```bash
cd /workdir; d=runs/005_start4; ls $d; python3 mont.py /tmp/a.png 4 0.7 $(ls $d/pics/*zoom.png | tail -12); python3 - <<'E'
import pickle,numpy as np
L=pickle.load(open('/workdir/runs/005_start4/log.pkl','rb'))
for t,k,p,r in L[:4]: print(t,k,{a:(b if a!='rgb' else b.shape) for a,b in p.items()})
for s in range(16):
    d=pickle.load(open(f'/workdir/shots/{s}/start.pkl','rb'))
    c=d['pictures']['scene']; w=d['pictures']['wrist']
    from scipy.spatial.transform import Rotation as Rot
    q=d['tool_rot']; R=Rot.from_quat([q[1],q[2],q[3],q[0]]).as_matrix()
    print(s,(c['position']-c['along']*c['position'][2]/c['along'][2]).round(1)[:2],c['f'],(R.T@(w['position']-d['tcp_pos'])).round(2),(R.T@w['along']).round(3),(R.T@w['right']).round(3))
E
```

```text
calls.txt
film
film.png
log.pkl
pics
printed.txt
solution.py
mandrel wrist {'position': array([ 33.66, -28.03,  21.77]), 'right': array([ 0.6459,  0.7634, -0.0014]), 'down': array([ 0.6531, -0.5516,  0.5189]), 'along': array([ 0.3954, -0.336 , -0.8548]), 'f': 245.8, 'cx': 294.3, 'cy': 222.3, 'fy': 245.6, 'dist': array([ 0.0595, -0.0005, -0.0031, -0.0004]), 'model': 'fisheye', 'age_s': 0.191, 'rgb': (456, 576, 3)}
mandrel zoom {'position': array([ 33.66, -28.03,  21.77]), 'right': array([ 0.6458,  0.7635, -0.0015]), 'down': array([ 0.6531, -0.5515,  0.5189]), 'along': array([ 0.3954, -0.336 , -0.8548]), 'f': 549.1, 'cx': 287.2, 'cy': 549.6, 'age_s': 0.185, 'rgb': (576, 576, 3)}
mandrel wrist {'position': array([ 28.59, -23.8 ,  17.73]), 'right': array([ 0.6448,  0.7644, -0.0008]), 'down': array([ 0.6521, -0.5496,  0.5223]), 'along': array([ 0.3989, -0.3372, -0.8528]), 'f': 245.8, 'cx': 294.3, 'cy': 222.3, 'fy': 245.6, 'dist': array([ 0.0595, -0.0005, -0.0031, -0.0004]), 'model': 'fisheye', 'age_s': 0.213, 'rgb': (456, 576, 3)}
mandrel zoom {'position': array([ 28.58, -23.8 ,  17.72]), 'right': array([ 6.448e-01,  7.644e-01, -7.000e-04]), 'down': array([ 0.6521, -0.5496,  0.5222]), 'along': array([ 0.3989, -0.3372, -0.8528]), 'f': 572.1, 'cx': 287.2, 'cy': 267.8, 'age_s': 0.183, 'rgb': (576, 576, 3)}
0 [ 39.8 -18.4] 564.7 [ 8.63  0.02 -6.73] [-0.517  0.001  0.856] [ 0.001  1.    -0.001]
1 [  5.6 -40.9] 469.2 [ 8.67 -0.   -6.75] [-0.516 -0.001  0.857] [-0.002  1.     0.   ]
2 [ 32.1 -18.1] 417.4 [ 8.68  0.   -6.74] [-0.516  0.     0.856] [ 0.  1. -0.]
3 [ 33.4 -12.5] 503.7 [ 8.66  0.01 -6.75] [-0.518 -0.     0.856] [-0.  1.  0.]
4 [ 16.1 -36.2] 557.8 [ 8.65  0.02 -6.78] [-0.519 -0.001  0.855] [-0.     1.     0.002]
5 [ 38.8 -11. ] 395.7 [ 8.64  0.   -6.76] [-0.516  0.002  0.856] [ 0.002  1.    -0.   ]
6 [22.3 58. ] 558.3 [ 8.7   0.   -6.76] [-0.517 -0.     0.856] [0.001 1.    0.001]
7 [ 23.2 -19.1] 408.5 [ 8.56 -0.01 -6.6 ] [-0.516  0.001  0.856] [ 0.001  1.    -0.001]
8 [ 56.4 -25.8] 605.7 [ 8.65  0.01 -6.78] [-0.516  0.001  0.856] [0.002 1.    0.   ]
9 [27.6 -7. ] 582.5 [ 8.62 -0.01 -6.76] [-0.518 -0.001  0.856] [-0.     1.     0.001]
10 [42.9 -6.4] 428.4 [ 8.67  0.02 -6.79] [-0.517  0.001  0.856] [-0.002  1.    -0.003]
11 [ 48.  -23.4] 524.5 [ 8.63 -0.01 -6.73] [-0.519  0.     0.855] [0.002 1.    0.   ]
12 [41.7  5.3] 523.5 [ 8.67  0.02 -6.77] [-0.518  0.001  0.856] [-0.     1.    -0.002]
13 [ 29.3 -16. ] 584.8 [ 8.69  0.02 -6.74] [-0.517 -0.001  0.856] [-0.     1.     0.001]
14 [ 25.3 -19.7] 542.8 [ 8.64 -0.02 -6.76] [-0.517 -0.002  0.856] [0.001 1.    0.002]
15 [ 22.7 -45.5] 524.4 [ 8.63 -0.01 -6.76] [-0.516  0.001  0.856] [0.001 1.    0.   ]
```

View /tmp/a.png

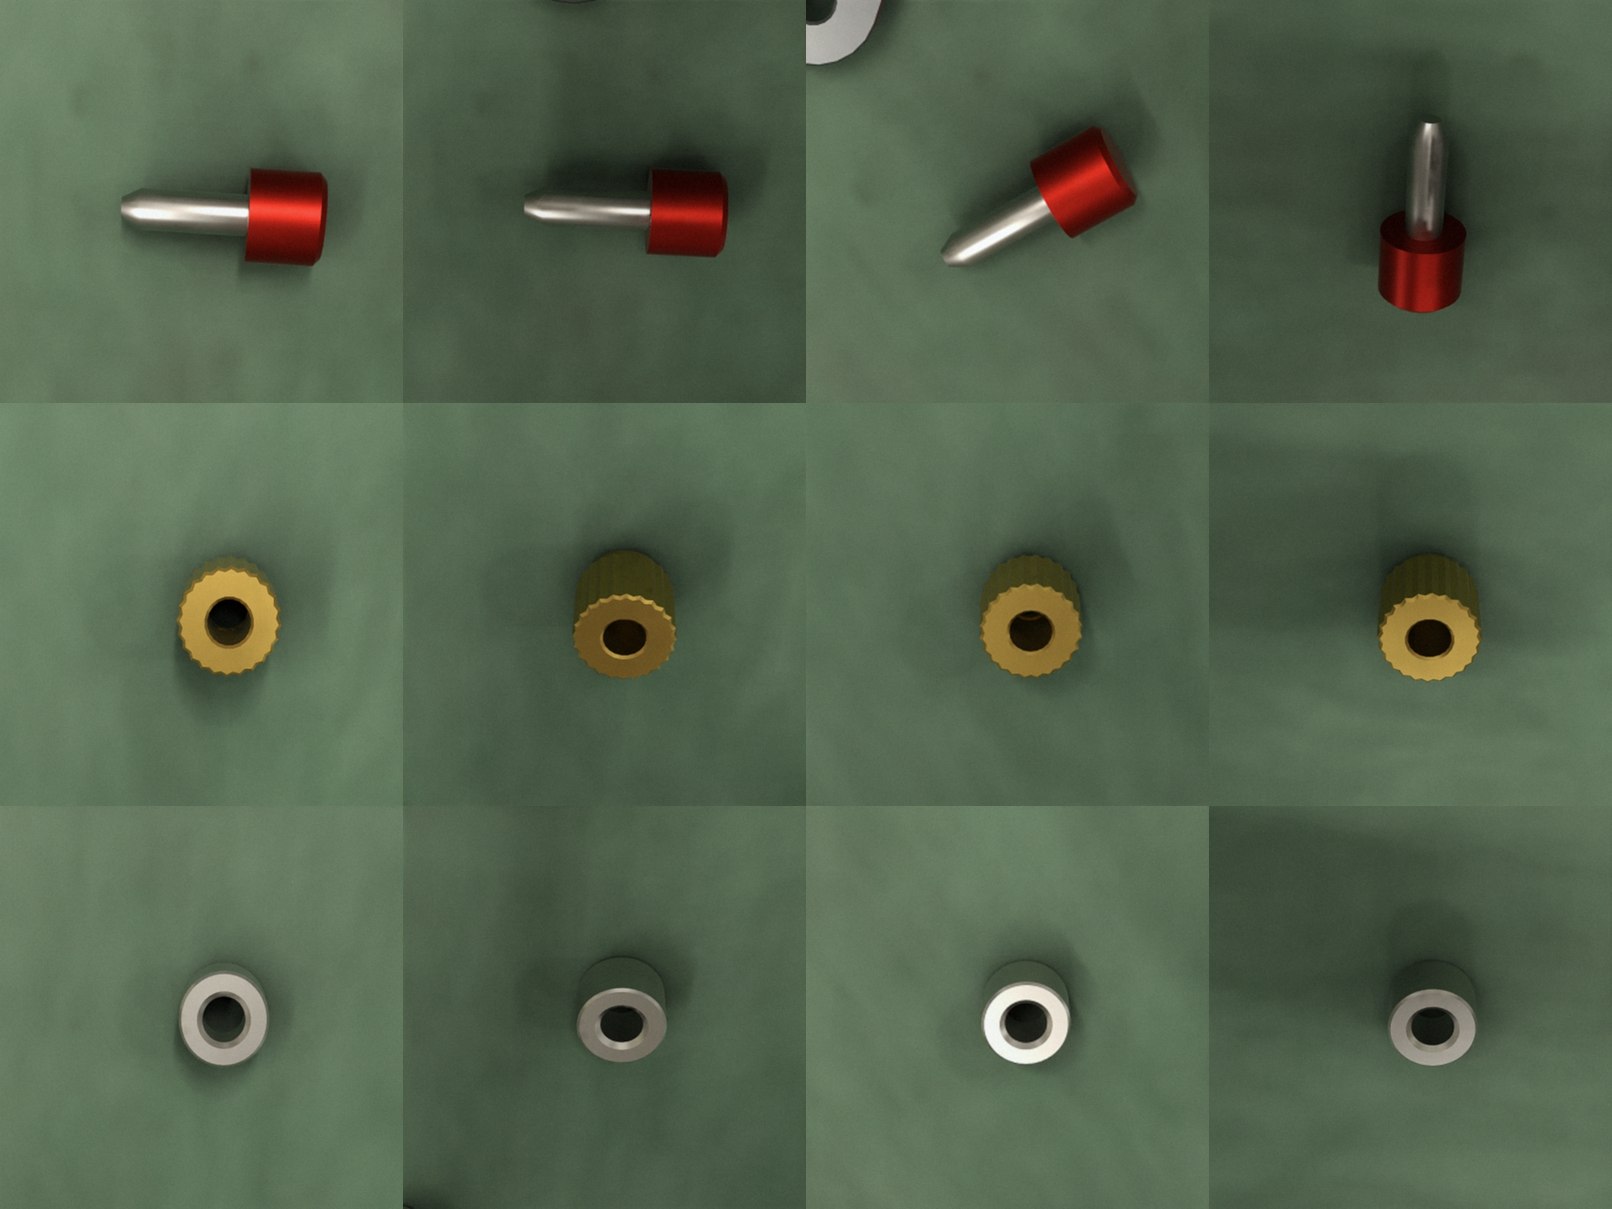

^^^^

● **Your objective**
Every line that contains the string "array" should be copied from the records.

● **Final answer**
mandrel wrist {'position': array([ 33.66, -28.03,  21.77]), 'right': array([ 0.6459,  0.7634, -0.0014]), 'down': array([ 0.6531, -0.5516,  0.5189]), 'along': array([ 0.3954, -0.336 , -0.8548]), 'f': 245.8, 'cx': 294.3, 'cy': 222.3, 'fy': 245.6, 'dist': array([ 0.0595, -0.0005, -0.0031, -0.0004]), 'model': 'fisheye', 'age_s': 0.191, 'rgb': (456, 576, 3)}
mandrel zoom {'position': array([ 33.66, -28.03,  21.77]), 'right': array([ 0.6458,  0.7635, -0.0015]), 'down': array([ 0.6531, -0.5515,  0.5189]), 'along': array([ 0.3954, -0.336 , -0.8548]), 'f': 549.1, 'cx': 287.2, 'cy': 549.6, 'age_s': 0.185, 'rgb': (576, 576, 3)}
mandrel wrist {'position': array([ 28.59, -23.8 ,  17.73]), 'right': array([ 0.6448,  0.7644, -0.0008]), 'down': array([ 0.6521, -0.5496,  0.5223]), 'along': array([ 0.3989, -0.3372, -0.8528]), 'f': 245.8, 'cx': 294.3, 'cy': 222.3, 'fy': 245.6, 'dist': array([ 0.0595, -0.0005, -0.0031, -0.0004]), 'model': 'fisheye', 'age_s': 0.213, 'rgb': (456, 576, 3)}
mandrel zoom {'position': array([ 28.58, -23.8 ,  17.72]), 'right': array([ 6.448e-01,  7.644e-01, -7.000e-04]), 'down': array([ 0.6521, -0.5496,  0.5222]), 'along': array([ 0.3989, -0.3372, -0.8528]), 'f': 572.1, 'cx': 287.2, 'cy': 267.8, 'age_s': 0.183, 'rgb': (576, 576, 3)}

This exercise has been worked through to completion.